Random Forest shows similar, slightly lower figures.

  1. Implementation Strategy:
  1. Implement XGBoost as the primary model.
  2. Maintain Random Forest as a secondary model for comparison.
  3. Use linear regression as a quick, interpretable baseline.
  4. Start with a pilot program to verify real-world performance of all models.
  5. Gradually scale up the use of the best-performing model(s) in production.
  1. Ensemble Approach:
    Consider creating an ensemble model that combines predictions from all three models, potentially weighted based on their performance.

  2. Model Interpretability:
    Use XGBoost and Random Forest for highest accuracy, but leverage the linear model for its ease of interpretation when needed to explain predictions to stakeholders.

  3. Feature Engineering:
    Given the superior performance of the more complex models, invest in feature engineering to potentially improve all models, especially XGBoost and Random Forest.

  4. Hyperparameter Tuning:
    Conduct thorough hyperparameter tuning for both XGBoost and Random Forest to potentially improve their performance further.

  5. Continuous Learning and Adaptation:
    Implement a system to regularly retrain all models with new data, allowing them to adapt to changing market conditions.

  6. Model Monitoring:
    Set up a monitoring system to track the performance of all three models over time.
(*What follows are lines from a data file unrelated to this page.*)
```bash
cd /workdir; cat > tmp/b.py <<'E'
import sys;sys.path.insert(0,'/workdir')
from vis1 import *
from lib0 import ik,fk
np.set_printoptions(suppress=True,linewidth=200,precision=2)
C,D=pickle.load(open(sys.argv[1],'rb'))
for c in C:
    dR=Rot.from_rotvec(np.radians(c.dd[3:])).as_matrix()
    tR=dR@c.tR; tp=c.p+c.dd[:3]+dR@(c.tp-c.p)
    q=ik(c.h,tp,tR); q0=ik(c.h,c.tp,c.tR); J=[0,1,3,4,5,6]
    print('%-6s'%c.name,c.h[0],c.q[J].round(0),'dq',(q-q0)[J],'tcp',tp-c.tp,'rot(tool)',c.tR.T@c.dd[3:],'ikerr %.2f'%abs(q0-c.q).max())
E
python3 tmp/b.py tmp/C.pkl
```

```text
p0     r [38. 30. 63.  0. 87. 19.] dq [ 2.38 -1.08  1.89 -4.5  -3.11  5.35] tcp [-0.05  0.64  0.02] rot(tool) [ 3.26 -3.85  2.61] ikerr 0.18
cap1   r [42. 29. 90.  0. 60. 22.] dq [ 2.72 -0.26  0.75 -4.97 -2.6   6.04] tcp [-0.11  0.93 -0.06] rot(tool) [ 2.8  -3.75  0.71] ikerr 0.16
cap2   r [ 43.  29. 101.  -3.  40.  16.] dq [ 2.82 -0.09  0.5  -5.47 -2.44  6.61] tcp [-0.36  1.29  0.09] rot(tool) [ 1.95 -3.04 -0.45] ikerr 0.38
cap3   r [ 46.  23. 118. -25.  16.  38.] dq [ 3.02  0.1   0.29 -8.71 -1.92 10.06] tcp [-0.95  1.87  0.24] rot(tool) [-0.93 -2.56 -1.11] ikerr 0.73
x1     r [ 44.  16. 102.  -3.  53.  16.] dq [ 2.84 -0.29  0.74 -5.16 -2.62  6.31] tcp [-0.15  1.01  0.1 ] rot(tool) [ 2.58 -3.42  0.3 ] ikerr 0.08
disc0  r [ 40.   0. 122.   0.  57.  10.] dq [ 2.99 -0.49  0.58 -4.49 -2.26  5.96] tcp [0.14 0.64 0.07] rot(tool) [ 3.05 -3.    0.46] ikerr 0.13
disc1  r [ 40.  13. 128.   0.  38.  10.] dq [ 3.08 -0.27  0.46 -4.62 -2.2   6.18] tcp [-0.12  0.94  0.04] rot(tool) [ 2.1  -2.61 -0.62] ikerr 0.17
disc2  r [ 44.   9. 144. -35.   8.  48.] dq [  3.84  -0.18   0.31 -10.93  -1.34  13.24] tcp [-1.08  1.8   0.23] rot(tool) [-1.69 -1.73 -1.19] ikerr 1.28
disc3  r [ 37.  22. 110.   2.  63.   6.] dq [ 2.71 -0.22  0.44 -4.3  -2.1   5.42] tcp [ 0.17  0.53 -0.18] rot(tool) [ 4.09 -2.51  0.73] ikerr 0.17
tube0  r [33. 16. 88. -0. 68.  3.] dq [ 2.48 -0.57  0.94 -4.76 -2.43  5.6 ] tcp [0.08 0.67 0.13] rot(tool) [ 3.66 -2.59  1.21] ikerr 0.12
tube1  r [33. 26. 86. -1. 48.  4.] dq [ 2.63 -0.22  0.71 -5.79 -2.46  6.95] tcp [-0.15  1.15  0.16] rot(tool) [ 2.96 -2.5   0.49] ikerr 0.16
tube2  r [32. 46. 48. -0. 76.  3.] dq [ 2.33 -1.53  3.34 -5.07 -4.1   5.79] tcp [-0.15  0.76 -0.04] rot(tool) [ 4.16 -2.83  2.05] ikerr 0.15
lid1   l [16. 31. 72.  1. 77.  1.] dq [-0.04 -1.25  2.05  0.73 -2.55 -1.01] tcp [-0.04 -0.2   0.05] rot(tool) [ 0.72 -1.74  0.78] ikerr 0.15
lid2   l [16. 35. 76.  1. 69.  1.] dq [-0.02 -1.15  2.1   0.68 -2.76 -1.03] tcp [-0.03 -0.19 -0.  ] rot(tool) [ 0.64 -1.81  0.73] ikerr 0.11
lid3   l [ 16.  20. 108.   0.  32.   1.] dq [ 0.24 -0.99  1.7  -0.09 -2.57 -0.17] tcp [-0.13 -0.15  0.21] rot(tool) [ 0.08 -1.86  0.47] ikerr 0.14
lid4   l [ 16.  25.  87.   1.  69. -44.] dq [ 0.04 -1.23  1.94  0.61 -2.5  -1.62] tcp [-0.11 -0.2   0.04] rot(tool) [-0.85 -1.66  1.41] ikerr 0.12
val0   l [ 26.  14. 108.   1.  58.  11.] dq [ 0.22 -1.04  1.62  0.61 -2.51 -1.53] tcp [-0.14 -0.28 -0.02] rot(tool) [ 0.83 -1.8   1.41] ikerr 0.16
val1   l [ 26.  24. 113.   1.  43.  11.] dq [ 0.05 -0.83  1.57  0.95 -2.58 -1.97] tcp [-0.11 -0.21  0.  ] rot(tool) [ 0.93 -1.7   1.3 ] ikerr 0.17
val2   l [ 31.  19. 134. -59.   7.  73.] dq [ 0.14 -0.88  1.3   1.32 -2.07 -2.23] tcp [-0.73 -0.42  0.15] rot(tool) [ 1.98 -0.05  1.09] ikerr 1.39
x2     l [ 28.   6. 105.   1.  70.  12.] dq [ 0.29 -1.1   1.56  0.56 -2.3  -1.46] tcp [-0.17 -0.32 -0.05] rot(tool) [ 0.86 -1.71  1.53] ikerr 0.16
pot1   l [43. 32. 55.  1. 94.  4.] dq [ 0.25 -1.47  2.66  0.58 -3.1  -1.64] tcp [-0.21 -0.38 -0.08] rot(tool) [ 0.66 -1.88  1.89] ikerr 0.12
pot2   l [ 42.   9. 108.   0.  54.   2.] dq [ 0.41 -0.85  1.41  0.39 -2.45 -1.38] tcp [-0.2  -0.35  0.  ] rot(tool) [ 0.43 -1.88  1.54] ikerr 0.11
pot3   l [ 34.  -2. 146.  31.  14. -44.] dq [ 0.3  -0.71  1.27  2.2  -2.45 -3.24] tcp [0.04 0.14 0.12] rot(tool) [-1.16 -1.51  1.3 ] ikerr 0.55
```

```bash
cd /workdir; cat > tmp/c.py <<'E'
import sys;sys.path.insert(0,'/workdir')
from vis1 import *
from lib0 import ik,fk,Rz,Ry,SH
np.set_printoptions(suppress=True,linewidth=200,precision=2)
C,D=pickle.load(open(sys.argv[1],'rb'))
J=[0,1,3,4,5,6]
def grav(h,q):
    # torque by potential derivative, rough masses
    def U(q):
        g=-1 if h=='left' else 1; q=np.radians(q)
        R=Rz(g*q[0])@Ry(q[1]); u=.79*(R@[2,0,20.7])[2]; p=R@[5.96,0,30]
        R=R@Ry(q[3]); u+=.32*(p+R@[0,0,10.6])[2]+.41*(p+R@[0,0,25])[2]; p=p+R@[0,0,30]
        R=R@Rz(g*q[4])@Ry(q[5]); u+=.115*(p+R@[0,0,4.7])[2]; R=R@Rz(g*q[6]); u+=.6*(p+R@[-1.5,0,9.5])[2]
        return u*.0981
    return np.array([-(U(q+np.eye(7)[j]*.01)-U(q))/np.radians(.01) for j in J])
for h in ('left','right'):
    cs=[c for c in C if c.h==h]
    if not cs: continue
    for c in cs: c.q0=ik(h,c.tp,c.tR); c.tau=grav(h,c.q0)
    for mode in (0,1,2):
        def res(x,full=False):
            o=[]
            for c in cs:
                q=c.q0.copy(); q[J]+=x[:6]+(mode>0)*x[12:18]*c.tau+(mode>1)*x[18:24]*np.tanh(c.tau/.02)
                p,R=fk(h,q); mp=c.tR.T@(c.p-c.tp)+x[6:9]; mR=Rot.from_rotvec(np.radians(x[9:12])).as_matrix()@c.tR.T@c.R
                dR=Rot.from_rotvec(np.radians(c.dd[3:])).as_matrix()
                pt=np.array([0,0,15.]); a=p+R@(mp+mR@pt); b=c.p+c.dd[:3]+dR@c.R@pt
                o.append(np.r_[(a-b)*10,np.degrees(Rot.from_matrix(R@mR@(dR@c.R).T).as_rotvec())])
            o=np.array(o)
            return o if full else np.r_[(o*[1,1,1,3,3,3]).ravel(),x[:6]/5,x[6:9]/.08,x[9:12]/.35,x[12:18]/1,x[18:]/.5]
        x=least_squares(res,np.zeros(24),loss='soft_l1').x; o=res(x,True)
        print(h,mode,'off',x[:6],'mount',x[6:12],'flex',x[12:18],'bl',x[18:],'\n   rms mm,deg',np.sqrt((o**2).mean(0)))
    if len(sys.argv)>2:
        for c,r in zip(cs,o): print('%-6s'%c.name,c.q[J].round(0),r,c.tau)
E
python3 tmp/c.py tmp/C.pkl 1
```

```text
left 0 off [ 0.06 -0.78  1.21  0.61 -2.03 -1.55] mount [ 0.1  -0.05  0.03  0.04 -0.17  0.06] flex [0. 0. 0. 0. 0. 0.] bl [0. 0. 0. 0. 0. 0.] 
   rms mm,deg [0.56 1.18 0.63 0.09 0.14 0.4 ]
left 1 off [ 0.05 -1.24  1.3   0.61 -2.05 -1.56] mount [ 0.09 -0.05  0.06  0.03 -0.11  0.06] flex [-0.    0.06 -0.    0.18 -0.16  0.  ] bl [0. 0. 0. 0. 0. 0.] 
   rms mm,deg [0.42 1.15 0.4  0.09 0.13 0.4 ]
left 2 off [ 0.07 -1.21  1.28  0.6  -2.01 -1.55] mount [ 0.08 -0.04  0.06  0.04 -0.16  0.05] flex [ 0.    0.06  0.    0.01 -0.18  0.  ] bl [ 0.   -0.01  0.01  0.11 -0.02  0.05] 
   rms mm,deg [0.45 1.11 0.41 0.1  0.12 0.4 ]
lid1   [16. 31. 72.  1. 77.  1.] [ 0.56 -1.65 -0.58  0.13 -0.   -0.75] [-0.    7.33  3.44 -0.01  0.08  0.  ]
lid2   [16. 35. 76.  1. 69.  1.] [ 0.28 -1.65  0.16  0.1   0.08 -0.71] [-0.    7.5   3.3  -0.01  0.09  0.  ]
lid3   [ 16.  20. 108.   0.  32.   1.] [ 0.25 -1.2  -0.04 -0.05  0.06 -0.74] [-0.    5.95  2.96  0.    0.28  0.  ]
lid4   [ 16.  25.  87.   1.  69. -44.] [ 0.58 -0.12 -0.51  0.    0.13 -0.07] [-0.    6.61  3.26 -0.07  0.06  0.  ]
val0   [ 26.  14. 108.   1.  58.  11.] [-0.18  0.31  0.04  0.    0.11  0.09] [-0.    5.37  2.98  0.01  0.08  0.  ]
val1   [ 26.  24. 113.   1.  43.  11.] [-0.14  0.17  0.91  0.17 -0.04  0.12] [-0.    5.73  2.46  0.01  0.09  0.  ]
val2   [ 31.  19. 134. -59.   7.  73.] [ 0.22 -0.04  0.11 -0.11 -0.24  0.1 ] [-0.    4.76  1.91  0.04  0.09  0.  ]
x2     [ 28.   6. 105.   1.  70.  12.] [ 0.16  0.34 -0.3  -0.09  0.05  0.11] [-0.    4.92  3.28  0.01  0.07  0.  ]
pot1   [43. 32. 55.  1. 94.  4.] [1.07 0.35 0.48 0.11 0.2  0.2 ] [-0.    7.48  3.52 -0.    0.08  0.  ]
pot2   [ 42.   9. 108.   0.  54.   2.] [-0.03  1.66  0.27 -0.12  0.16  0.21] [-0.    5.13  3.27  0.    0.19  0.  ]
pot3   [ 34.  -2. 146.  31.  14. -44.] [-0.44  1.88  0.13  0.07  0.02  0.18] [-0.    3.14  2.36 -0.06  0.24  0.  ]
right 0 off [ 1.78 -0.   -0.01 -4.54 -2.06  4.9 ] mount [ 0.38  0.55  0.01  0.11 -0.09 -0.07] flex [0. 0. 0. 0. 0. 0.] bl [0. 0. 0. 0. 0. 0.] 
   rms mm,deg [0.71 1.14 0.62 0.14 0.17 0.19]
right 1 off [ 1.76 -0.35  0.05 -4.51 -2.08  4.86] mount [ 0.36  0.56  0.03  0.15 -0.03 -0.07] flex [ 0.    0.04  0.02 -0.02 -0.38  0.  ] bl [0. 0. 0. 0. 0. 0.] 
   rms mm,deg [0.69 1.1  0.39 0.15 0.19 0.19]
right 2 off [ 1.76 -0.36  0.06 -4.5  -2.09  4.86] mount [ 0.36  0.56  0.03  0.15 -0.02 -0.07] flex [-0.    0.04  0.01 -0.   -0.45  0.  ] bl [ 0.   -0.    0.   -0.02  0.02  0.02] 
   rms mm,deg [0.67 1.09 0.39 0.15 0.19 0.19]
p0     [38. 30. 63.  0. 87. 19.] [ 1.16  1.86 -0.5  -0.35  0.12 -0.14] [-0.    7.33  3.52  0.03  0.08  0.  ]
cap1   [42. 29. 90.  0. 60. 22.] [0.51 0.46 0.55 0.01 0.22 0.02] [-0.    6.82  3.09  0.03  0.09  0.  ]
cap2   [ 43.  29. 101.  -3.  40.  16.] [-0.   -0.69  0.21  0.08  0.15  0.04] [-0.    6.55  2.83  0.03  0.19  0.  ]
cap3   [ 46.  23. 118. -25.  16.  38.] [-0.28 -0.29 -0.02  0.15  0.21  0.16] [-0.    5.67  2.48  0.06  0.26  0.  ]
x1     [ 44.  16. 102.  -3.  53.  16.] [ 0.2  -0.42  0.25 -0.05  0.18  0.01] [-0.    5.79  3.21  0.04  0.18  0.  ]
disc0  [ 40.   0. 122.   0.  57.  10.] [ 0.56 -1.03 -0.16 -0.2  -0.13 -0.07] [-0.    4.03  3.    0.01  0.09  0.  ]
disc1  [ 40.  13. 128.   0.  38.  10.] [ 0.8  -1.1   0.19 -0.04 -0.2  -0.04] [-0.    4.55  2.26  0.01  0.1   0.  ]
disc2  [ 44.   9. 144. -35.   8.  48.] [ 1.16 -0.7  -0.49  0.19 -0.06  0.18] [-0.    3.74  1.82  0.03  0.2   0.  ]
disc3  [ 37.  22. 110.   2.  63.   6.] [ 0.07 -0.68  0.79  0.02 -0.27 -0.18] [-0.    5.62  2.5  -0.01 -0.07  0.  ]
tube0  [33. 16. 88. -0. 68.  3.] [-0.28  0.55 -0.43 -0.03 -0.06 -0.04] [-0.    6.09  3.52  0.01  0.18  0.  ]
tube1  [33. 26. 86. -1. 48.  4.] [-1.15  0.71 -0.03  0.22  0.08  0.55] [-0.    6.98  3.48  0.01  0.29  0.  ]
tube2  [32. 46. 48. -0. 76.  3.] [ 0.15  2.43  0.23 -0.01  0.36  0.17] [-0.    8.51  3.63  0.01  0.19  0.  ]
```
This will help identify if/when model retraining is necessary or if the relative performance of the models changes.

  7. User Interface:
    Develop an interface that allows users to see predictions from all three models, along with confidence intervals and model-specific feature importance.

  8. Risk Management:
    While the complex models show excellent potential, keep the linear model as a fallback option in case of unexpected issues with the more complex models.

  9. Ethical and Legal Compliance:
    Regularly audit all models for compliance with fair housing laws and to ensure they don’t perpetuate biases. The linear model can be particularly useful for these audits due to its transparency.

  10. Educational Component:
    Provide training to users on the strengths and weaknesses of each model type, helping them understand when to rely more heavily on one model over the others.

  11. Feedback Loop:
    Establish a system for users to provide feedback on prediction accuracy, using this information to continually refine and improve all models.

By leveraging the strengths of all three models - the accuracy of XGBoost and Random Forest, and the interpretability of linear regression - you can create a robust, high-performing, and transparent house price prediction system.